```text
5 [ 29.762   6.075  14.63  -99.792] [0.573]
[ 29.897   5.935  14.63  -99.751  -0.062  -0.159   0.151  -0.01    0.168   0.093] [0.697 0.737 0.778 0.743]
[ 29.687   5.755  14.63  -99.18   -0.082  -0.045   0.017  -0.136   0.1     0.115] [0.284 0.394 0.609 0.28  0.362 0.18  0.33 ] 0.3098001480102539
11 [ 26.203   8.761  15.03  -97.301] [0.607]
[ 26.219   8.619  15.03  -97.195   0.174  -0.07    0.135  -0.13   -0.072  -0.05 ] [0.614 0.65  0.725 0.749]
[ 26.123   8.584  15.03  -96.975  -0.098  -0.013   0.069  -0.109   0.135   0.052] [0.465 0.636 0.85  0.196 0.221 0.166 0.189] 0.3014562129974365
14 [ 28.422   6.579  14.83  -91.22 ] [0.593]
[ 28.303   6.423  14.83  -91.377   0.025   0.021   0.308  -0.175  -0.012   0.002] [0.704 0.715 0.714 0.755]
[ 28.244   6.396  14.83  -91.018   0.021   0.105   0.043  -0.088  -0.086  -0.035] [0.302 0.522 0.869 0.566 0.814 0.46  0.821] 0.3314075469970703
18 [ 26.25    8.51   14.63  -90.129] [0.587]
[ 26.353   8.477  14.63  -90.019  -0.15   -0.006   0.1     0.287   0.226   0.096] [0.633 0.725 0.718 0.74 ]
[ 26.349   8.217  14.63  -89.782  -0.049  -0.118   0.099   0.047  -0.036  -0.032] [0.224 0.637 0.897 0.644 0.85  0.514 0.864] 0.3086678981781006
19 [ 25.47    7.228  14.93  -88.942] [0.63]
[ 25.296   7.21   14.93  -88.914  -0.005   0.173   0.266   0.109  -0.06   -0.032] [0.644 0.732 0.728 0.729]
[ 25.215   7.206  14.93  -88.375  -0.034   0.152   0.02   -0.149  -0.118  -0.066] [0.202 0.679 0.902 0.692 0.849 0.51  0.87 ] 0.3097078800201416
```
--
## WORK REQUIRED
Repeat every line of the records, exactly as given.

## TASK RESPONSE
```text
5 [ 29.762   6.075  14.63  -99.792] [0.573]
[ 29.897   5.935  14.63  -99.751  -0.062  -0.159   0.151  -0.01    0.168   0.093] [0.697 0.737 0.778 0.743]
[ 29.687   5.755  14.63  -99.18   -0.082  -0.045   0.017  -0.136   0.1     0.115] [0.284 0.394 0.609 0.28  0.362 0.18  0.33 ] 0.3098001480102539
11 [ 26.203   8.761  15.03  -97.301] [0.607]
[ 26.219   8.619  15.03  -97.195   0.174  -0.07    0.135  -0.13   -0.072  -0.05 ] [0.614 0.65  0.725 0.749]
[ 26.123   8.584  15.03  -96.975  -0.098  -0.013   0.069  -0.109   0.135   0.052] [0.465 0.636 0.85  0.196 0.221 0.166 0.189] 0.3014562129974365
14 [ 28.422   6.579  14.83  -91.22 ] [0.593]
[ 28.303   6.423  14.83  -91.377   0.025   0.021   0.308  -0.175  -0.012   0.002] [0.704 0.715 0.714 0.755]
[ 28.244   6.396  14.83  -91.018   0.021   0.105   0.043  -0.088  -0.086  -0.035] [0.302 0.522 0.869 0.566 0.814 0.46  0.821] 0.3314075469970703
18 [ 26.25    8.51   14.63  -90.129] [0.587]
[ 26.353   8.477  14.63  -90.019  -0.15   -0.006   0.1     0.287   0.226   0.096] [0.633 0.725 0.718 0.74 ]
[ 26.349   8.217  14.63  -89.782  -0.049  -0.118   0.099   0.047  -0.036  -0.032] [0.224 0.637 0.897 0.644 0.85  0.514 0.864] 0.3086678981781006
19 [ 25.47    7.228  14.93  -88.942] [0.63]
[ 25.296   7.21   14.93  -88.914  -0.005   0.173   0.266   0.109  -0.06   -0.032] [0.644 0.732 0.728 0.729]
[ 25.215   7.206  14.93  -88.375  -0.034   0.152   0.02   -0.149  -0.118  -0.066] [0.202 0.679 0.902 0.692 0.849 0.51  0.87 ] 0.3097078800201416
```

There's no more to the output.